I plan on toasting the 2 row myself for the Lake Walk recipe. The incorrect ingredients that I have now, however, are already crushed and thrown in with the rest of the grains.

I'm not sure on the lovibond for the roasted grains. All I can tell is written on the bag "Roasted - 2lbs", and I can see that the grains are very dark. I called and asked the LHBS guy about it, and he said that the roasted he gave me would definitely not end up with a pale ale style.
 
I've never heard of "roasted malt" per se, only roasted barley. I suppose it could be a form of roasted malt - black malt, chocolate malt, etc. In any case, you don't want 2 pounds of any of that stuff (color = 300-500 oL).

a little roasted barley goes a LONG way. I've used a pound in a stout and thought is was too much. For what you want to do, I'd either leave it out completely or at the very most add 4 ounces - you'll end up with a nice amber color. If you bump it up to 8 ounces, you're into the brown-color category.
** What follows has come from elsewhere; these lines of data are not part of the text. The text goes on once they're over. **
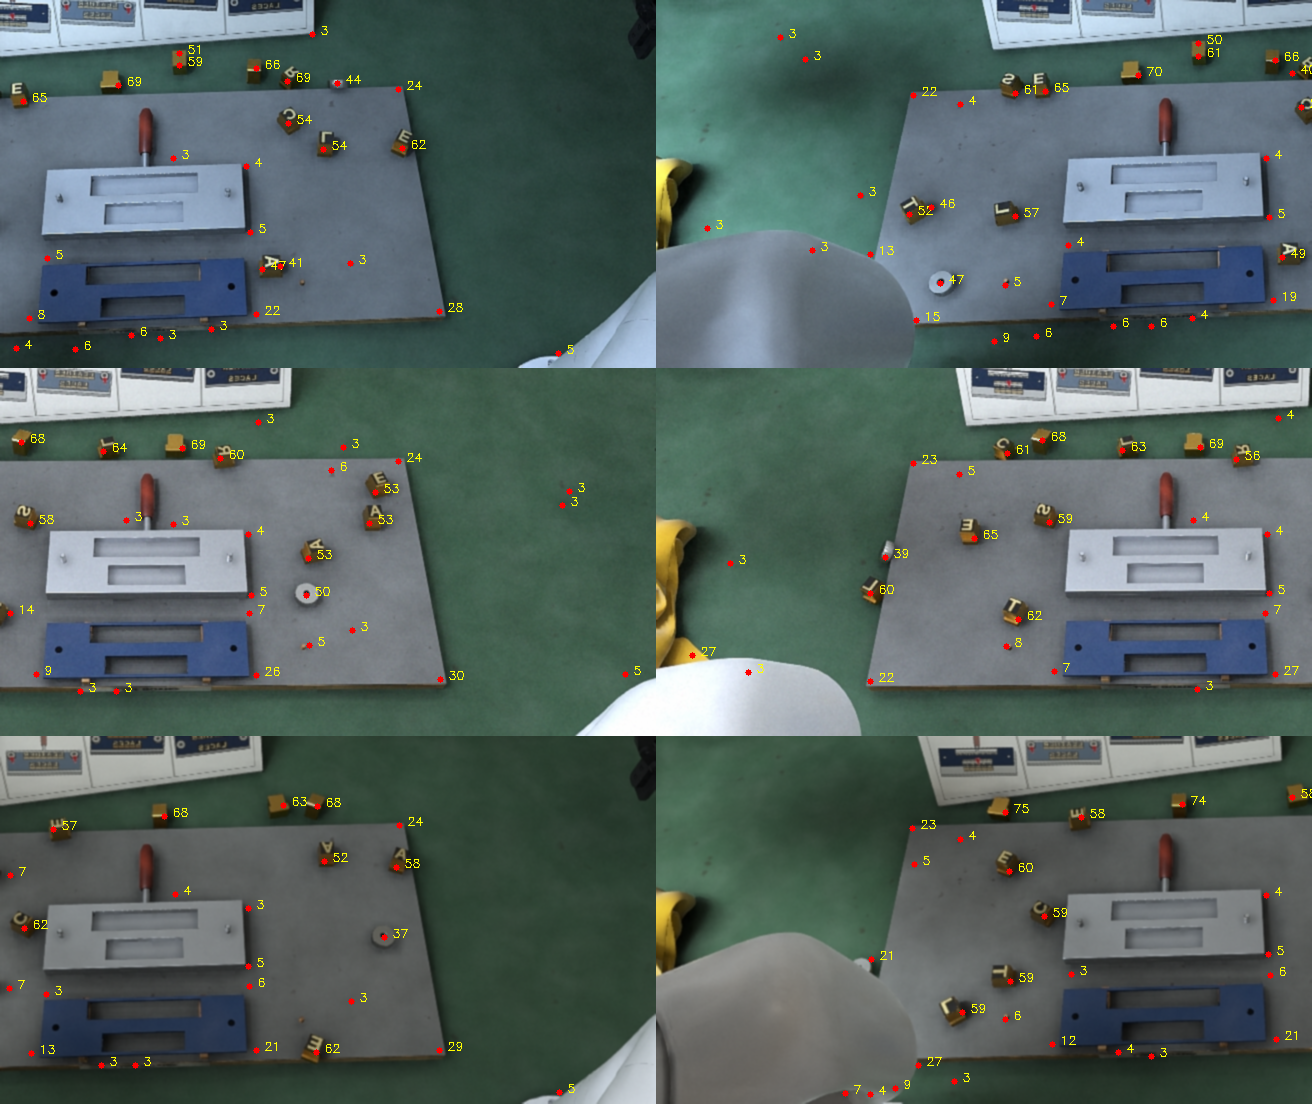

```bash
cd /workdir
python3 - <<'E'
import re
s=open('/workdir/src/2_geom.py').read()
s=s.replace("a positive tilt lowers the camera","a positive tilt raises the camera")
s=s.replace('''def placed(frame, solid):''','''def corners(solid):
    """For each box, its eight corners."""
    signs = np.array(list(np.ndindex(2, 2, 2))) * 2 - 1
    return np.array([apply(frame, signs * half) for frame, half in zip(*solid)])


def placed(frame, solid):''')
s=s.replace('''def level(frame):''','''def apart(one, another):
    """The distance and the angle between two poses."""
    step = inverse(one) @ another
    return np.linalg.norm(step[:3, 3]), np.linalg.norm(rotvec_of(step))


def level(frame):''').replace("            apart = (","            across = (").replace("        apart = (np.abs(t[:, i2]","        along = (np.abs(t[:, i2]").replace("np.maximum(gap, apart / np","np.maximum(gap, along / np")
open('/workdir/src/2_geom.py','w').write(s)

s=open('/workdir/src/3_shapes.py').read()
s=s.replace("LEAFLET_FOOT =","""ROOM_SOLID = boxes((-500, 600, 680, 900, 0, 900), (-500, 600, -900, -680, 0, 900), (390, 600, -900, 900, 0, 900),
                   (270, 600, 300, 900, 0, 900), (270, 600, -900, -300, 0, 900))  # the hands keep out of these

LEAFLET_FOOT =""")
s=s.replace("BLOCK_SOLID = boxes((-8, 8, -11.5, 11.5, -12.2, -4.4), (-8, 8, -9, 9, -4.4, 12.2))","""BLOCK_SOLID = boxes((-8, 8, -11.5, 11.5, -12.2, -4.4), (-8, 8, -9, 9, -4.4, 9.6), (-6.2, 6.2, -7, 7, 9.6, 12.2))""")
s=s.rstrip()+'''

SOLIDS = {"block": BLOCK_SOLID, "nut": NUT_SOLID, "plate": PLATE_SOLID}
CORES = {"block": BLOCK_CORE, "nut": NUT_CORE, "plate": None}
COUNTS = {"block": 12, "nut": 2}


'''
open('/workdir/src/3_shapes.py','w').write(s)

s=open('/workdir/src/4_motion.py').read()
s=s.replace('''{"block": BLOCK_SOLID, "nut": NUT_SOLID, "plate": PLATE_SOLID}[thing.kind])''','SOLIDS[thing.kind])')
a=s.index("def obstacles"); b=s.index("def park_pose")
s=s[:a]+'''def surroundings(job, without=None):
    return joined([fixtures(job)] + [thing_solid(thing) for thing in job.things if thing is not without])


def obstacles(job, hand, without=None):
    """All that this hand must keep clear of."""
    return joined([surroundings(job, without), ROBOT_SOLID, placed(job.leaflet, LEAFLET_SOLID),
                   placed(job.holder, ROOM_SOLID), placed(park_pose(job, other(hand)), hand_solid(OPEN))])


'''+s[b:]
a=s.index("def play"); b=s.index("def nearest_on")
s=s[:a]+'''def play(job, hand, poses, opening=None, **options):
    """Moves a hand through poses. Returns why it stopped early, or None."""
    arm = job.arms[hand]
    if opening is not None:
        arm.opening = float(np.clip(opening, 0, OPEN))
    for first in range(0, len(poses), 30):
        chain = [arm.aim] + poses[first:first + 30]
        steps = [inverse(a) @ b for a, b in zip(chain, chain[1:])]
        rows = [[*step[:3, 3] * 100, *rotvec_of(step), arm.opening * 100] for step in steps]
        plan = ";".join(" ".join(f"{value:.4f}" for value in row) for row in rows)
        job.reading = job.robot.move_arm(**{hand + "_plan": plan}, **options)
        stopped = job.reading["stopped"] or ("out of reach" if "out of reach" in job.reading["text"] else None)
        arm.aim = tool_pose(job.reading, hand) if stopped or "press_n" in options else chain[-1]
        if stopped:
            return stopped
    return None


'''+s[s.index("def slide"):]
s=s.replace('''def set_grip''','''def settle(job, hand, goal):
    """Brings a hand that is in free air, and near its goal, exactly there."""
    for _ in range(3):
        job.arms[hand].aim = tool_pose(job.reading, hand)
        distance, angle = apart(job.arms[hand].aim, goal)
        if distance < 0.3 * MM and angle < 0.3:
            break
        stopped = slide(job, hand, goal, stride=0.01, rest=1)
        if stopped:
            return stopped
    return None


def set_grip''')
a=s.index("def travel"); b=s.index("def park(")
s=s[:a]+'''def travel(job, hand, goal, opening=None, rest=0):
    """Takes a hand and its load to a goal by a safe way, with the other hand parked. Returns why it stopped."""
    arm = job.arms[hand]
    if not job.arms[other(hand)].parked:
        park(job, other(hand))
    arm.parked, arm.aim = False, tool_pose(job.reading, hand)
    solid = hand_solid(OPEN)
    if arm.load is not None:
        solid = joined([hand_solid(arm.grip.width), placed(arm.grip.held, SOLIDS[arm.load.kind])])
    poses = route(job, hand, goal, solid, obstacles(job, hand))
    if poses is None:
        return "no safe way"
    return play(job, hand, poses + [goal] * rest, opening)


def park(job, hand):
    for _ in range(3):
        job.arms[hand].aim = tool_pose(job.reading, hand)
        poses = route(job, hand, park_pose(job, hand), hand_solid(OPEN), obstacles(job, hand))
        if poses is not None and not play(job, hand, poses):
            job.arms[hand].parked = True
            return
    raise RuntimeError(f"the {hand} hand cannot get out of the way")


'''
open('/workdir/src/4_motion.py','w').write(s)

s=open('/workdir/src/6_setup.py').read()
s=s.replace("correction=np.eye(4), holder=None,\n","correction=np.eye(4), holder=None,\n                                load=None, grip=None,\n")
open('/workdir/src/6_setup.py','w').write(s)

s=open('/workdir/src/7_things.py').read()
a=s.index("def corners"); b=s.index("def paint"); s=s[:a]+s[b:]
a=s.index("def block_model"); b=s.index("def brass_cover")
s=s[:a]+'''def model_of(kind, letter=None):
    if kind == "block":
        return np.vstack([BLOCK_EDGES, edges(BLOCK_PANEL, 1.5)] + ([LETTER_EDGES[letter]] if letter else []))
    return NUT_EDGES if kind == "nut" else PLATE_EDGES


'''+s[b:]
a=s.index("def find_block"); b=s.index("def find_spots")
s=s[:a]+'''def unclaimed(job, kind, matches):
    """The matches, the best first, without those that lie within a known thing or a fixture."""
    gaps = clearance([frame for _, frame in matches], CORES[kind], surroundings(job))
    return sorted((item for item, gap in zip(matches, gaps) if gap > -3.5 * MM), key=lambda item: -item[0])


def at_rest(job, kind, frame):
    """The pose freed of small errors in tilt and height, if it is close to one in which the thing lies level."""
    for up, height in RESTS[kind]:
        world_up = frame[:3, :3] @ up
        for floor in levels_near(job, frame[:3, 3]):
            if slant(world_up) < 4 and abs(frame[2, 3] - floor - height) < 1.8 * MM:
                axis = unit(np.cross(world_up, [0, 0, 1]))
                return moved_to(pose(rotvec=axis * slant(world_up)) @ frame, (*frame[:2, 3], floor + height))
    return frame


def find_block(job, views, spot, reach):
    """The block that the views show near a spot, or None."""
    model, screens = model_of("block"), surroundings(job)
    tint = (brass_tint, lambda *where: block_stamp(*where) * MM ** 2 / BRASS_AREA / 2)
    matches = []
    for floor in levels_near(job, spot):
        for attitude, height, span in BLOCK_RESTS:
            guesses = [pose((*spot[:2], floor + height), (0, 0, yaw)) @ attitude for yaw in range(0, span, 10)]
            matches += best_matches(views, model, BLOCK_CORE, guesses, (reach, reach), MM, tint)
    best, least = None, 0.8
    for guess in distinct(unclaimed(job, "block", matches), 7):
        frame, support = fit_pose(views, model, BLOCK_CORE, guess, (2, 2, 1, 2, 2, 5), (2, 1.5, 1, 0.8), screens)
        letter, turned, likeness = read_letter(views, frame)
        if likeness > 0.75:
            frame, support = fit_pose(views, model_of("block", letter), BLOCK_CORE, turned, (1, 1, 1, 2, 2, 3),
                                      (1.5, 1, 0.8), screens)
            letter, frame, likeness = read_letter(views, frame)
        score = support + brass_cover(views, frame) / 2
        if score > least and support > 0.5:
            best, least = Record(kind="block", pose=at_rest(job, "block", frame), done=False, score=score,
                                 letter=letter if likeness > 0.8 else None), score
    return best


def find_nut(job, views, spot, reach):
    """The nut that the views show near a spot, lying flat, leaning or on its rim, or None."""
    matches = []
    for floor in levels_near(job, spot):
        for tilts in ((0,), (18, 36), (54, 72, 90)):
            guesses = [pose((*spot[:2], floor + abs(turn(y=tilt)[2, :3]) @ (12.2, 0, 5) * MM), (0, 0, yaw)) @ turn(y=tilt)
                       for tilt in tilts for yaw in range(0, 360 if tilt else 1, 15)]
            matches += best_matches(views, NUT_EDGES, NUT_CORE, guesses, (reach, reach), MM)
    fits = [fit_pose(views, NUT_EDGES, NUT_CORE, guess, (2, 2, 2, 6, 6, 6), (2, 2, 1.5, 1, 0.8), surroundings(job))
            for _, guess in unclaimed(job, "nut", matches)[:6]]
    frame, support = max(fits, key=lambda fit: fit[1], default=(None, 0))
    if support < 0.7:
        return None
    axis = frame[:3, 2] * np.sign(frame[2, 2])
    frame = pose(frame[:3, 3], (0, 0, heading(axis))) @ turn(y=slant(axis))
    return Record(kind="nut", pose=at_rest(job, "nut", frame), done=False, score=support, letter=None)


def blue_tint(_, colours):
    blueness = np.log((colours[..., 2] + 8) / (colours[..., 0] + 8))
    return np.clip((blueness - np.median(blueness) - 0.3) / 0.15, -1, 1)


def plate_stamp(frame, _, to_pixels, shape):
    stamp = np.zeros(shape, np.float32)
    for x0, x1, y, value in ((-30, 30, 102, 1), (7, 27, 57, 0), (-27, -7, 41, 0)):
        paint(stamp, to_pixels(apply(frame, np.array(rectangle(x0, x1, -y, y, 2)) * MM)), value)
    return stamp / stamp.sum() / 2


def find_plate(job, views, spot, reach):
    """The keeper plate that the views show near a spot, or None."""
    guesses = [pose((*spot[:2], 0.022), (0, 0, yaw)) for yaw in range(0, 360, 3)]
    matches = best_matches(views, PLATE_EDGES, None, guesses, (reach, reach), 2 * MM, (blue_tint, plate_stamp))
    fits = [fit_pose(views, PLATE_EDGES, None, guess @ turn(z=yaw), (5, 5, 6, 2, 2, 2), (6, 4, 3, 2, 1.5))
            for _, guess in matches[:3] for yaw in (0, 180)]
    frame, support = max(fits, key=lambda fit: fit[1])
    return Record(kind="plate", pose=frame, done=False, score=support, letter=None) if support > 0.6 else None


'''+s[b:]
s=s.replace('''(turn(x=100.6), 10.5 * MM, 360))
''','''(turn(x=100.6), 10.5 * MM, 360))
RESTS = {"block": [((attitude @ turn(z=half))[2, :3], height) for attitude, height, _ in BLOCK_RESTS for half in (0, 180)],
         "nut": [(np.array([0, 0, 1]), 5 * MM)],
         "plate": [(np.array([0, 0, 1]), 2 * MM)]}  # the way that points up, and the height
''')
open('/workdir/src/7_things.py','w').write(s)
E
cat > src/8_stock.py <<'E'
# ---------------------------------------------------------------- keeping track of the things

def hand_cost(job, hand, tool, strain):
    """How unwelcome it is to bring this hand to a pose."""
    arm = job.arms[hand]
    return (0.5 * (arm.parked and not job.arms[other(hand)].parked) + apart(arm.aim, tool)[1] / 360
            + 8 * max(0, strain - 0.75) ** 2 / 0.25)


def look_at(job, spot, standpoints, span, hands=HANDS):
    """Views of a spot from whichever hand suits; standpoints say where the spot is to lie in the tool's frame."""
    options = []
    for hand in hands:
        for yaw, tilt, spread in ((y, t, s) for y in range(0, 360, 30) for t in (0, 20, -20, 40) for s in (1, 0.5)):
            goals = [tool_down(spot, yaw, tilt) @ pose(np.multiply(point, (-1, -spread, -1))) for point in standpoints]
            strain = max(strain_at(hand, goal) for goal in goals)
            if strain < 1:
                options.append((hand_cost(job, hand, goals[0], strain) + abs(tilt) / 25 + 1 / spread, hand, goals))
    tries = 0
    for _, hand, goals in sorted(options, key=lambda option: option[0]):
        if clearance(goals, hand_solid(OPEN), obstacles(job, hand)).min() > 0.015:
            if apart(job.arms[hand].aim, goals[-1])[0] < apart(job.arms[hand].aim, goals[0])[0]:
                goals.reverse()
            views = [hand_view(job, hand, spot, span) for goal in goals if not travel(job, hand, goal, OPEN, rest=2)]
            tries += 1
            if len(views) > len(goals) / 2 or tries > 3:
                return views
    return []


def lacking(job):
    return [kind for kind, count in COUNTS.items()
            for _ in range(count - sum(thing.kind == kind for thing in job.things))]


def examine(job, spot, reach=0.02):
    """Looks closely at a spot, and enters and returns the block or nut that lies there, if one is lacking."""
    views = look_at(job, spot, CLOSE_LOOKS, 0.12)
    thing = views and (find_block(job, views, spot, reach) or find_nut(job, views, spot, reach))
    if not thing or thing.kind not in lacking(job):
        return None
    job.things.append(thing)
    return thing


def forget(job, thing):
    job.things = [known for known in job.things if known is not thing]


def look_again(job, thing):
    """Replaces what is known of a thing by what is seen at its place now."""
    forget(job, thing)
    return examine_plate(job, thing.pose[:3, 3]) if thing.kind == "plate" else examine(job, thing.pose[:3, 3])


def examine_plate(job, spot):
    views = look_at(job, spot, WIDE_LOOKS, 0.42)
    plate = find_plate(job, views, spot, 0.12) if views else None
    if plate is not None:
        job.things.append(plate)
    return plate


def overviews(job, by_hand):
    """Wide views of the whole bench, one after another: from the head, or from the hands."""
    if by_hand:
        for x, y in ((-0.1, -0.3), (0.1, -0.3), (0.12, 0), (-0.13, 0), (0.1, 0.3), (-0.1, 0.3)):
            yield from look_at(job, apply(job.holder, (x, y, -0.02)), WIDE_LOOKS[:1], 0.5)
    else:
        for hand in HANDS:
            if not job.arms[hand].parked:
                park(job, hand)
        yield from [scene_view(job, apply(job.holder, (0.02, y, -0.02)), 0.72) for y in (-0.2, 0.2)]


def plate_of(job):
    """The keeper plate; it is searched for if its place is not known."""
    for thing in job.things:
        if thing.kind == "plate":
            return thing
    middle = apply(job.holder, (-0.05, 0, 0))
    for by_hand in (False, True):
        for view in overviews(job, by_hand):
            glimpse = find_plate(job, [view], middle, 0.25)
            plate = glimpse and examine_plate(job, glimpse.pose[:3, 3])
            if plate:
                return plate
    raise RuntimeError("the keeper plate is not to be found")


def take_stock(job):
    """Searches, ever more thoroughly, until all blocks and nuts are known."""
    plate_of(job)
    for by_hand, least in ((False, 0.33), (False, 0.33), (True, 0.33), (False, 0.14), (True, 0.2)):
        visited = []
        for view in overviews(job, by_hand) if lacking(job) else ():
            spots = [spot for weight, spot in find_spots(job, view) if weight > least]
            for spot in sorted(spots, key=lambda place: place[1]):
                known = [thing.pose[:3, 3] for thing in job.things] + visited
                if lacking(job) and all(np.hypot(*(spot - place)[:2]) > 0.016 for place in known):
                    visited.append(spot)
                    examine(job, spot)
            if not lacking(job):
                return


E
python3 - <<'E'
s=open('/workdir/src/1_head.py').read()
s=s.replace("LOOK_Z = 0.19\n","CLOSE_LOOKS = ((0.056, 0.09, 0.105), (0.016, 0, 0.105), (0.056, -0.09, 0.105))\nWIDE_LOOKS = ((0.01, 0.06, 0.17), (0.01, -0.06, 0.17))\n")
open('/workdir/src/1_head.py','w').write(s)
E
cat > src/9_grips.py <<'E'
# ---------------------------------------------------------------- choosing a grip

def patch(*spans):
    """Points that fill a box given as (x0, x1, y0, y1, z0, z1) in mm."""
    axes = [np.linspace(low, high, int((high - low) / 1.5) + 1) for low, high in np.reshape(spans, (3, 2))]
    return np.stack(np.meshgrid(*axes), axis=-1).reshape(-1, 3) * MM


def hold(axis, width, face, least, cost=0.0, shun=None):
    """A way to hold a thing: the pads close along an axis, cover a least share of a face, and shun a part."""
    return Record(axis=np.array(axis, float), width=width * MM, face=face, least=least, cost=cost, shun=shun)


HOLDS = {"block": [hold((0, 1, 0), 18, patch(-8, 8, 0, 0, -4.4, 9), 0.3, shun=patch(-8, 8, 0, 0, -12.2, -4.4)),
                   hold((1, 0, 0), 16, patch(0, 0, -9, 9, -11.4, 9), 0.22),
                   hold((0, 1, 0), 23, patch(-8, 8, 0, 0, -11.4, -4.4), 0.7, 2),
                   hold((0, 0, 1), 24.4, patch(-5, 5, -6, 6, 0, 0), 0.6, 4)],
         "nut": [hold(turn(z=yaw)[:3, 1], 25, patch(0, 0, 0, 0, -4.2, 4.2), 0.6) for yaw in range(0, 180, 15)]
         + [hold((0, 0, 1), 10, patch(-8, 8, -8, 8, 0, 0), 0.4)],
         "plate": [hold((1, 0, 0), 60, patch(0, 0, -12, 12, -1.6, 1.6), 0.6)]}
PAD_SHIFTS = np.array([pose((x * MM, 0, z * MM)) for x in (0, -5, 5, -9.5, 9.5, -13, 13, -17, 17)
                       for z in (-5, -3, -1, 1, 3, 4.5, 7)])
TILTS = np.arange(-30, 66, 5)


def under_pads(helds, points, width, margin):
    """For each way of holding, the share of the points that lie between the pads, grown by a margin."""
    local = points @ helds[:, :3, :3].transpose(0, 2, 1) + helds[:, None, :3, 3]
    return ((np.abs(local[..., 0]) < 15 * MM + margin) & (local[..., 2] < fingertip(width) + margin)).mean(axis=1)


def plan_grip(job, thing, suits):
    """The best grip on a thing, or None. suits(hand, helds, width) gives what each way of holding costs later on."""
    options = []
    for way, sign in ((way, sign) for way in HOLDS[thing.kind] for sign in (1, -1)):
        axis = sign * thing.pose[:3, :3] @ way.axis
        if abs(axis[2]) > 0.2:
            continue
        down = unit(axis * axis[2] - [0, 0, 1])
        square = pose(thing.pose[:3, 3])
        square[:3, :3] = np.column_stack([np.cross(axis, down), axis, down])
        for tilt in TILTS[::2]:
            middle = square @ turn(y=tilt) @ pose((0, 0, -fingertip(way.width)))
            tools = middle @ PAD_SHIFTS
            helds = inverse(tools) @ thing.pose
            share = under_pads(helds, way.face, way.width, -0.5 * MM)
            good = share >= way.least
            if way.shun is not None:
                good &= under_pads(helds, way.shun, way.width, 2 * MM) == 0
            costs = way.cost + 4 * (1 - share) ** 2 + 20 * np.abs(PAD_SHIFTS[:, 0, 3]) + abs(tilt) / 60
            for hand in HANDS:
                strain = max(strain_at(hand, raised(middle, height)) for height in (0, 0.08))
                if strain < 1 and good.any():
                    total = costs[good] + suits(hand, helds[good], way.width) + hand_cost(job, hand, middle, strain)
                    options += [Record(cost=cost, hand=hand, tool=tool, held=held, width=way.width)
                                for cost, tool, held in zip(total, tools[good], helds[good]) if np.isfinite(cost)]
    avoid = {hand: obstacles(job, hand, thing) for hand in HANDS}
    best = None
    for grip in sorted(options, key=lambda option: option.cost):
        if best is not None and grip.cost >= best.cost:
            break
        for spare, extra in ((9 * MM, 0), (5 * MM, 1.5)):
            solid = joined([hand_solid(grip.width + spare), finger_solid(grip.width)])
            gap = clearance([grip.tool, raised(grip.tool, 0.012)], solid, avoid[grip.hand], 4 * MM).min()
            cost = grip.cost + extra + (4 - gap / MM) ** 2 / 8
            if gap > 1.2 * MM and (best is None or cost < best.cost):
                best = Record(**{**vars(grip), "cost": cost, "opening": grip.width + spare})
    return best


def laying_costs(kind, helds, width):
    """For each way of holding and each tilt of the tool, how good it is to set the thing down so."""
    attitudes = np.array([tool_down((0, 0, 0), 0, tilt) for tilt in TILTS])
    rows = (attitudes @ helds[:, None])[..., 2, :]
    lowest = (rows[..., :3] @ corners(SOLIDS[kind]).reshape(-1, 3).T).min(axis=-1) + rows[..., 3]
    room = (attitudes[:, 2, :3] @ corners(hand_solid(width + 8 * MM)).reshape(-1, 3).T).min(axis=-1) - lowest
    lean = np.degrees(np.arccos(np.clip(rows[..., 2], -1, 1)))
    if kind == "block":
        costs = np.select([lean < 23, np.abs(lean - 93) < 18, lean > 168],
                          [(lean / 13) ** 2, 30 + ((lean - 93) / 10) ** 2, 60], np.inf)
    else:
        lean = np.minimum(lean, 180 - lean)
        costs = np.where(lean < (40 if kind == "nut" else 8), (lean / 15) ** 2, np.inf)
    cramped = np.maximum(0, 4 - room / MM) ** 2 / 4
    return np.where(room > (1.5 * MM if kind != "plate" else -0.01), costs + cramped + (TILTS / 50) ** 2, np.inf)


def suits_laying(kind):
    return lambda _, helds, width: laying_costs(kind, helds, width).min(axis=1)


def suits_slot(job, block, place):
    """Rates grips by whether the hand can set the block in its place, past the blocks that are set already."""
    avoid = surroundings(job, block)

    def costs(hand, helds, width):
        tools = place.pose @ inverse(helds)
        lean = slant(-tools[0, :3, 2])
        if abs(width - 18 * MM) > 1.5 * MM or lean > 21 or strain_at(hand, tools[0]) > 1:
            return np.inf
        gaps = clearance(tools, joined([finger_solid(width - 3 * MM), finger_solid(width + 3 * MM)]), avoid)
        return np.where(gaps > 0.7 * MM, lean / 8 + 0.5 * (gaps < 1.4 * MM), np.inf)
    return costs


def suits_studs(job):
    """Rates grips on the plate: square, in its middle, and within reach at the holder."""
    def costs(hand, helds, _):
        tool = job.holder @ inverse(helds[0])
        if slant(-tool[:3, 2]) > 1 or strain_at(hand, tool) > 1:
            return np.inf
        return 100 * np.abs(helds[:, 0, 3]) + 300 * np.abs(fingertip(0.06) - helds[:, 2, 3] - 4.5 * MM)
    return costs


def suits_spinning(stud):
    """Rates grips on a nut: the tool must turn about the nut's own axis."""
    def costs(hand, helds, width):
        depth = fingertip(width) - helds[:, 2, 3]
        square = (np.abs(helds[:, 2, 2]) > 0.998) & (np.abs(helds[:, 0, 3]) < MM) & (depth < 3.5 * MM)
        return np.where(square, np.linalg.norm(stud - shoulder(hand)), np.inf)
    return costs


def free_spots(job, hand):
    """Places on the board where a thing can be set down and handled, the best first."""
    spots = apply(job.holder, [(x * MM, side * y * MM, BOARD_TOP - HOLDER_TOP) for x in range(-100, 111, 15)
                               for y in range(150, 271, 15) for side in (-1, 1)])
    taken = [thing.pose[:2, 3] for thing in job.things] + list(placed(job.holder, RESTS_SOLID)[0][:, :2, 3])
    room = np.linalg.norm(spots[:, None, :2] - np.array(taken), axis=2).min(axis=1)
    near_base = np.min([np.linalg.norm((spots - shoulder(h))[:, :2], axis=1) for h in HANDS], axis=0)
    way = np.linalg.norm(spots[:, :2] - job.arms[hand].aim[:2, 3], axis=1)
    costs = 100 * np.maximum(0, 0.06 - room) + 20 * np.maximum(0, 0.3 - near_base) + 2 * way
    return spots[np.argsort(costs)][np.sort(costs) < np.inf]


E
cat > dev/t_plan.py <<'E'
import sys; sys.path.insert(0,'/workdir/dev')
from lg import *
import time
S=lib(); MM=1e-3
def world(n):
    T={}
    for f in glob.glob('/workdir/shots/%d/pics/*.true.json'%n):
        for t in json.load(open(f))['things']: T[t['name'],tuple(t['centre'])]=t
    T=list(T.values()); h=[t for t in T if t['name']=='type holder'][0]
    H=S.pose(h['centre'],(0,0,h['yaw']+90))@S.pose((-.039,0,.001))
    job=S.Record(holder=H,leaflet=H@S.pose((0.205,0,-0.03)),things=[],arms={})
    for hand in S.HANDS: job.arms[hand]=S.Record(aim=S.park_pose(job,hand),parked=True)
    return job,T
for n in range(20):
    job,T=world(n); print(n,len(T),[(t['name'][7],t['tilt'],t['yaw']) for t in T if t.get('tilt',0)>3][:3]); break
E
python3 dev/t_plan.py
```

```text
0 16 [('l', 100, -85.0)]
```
Of course, you could switch things up and brew a stout instead

EDIT - just reread your response above - the 2 pounds of the roasted malt are already mixed with the rest?!? Quite frankly, I think you are SOL - 2 pounds of that stuff (whatever it is - roasted barley, chocolate malt, black malt) is going to give you a pitch black, very astringent brew. I'm not sure there is a way to fix that since I don't think it will even make a good stout. Sorry :(
 
I'd hold on before you go tossing the grain out. If you want to make a stout you could always go get say 5-7 pounds of 2 row and use maybe 1/3 of the bag of grain you have with it. Not exact but really, what in brewing is. If it's bad, well, at least you tried.

Terje
 
I'd hold on before you go tossing the grain out. If you want to make a stout you could always go get say 5-7 pounds of 2 row and use maybe 1/3 of the bag of grain you have with it. Not exact but really, what in brewing is. If it's bad, well, at least you tried.

Terje

That's a good point. I think that could work well.
 
Took your advice and decided to cut my incorrect grain bill in half, leaving me with (ideally) 1 lb of 300 lovibond roasted. Filled in the other half with:

4.5 lbs 2-row
.75 lbs Carapils
1 lb Munich
.5 lb crystal malt 15L
.25 lb crystal malt 40L
.5 lb black malt

.7 oz Chinook @ 60
.2 oz Cascade @ 60
.2 oz Cascade @ 10
.2 oz Cascade @ 0

Fairly close to a Fish Tale Trout Stout clone, which I have never heard of... but why not? Thanks everyone! Let the Frankenstein Brew begin!